Among the different types of glass, that referred to as flat glass is used both in the civil field and in the industrial field to build glass walls, faceworks, ornaments and floorings, for producing pieces of furniture and the like .

Furthermore, flat glass can be either of a single-layer or a multilayer type, i.e. formed of two or more flat glass plates superimposed to each other, possibly with an interposition of films made from technopolymers, of the polyvinyl butyral (or PVB) type or equivalently known materials used to obtain glasses featuring shatter-proof or ballet-proof properties or the like.

Flat glass plates are typically submitted to a surface processing, called grinding, the function of which is to remove the sharp and irregular edges of glass plates.

This removal operation, which is performed manually or automatically, makes it possible to "smooth" and make uniform an edge of a plate while also making it possible to shape said edge as a function of specific usage and/or aesthetical requirements.

Plate edge processings include, amongst others, the so- called "corner cutting" one, i.e. a processing of the corners of a plate aiming at eliminating sharp corners, which are potentially harmful not only for users while handling plates, but also for the strength of the plate itself, considering that sharp corners are those which define the points where more easily cracks tend to form, which subsequently might expand (by effect of mechanical stresses) and lead to a breakage or deterioration of the plate itself.

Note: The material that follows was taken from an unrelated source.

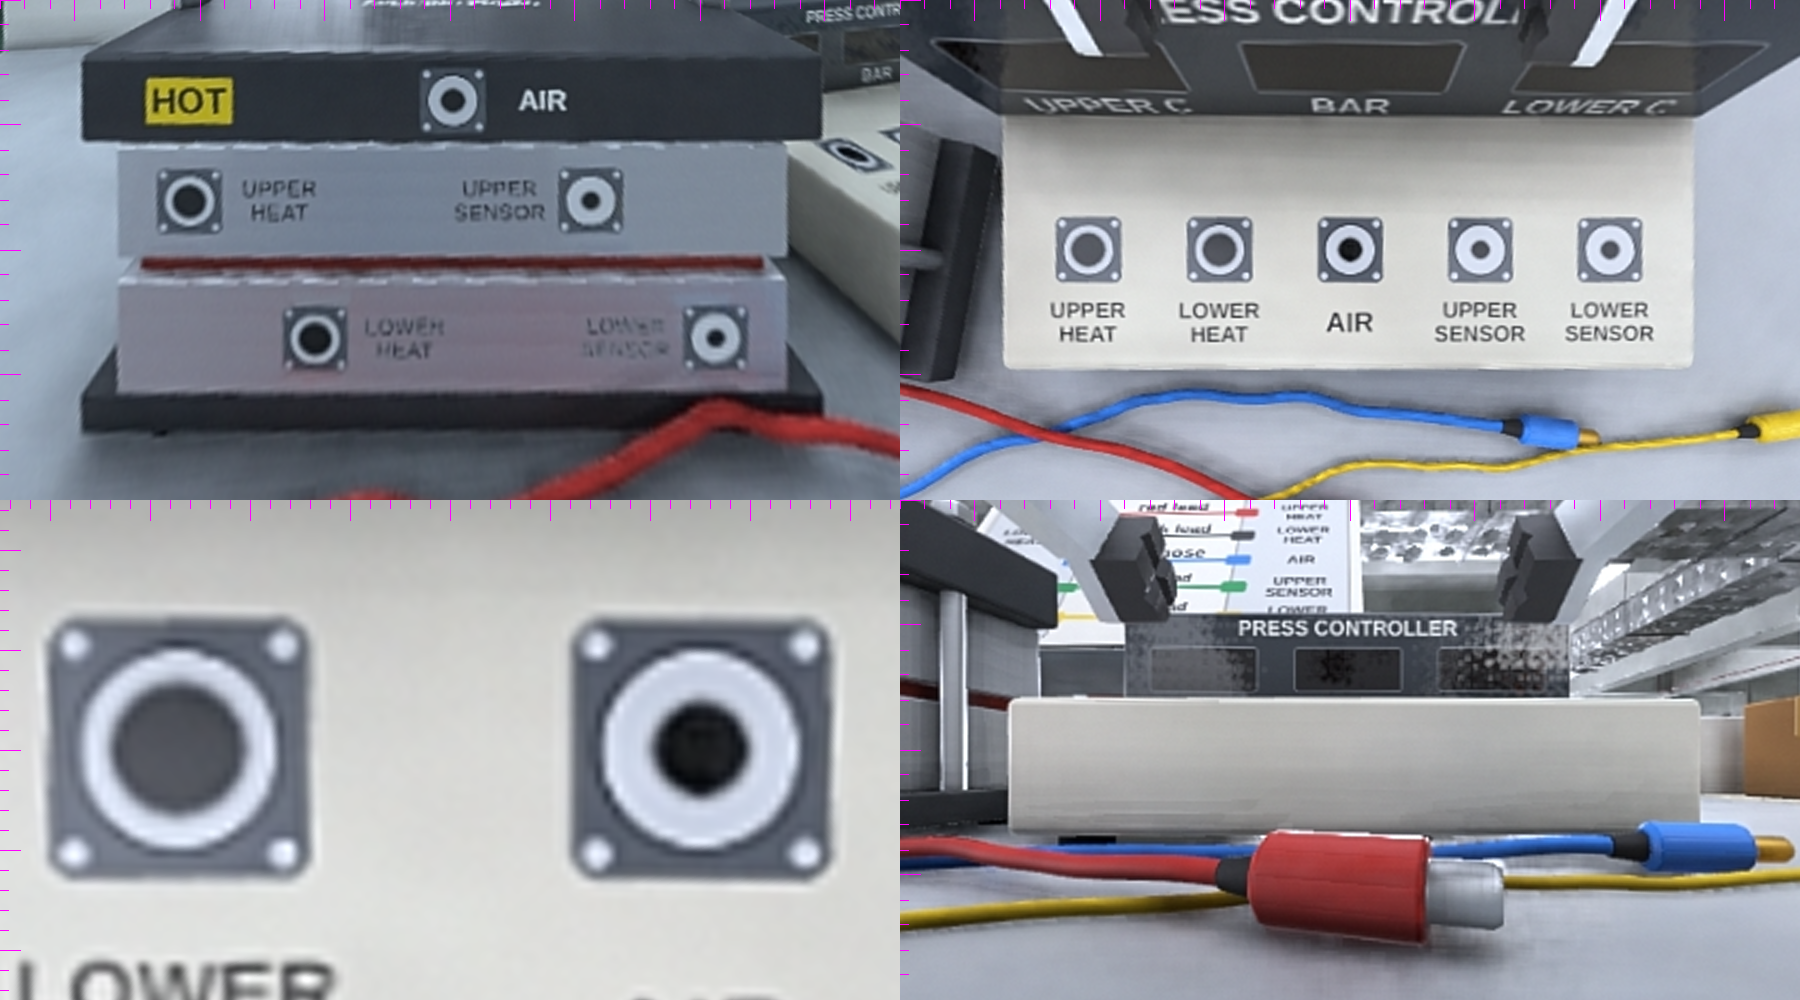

Such processing is also particularly important in the case of plates (in particular glass plates) that are to be subsequently submitted to a hardening treatment.

Such processings of the peripheral edge of a flat plate are carried out on vertical or horizontal grinding machines (also known as bilateral machines) which comprise a plurality of spindles holding processing tools defined by wheels driven into rotation by said spindles and brought in contact with the edges of the plates, and these wheels also include, amongst others, a corner cutting wheel secured to a dedicated spindle.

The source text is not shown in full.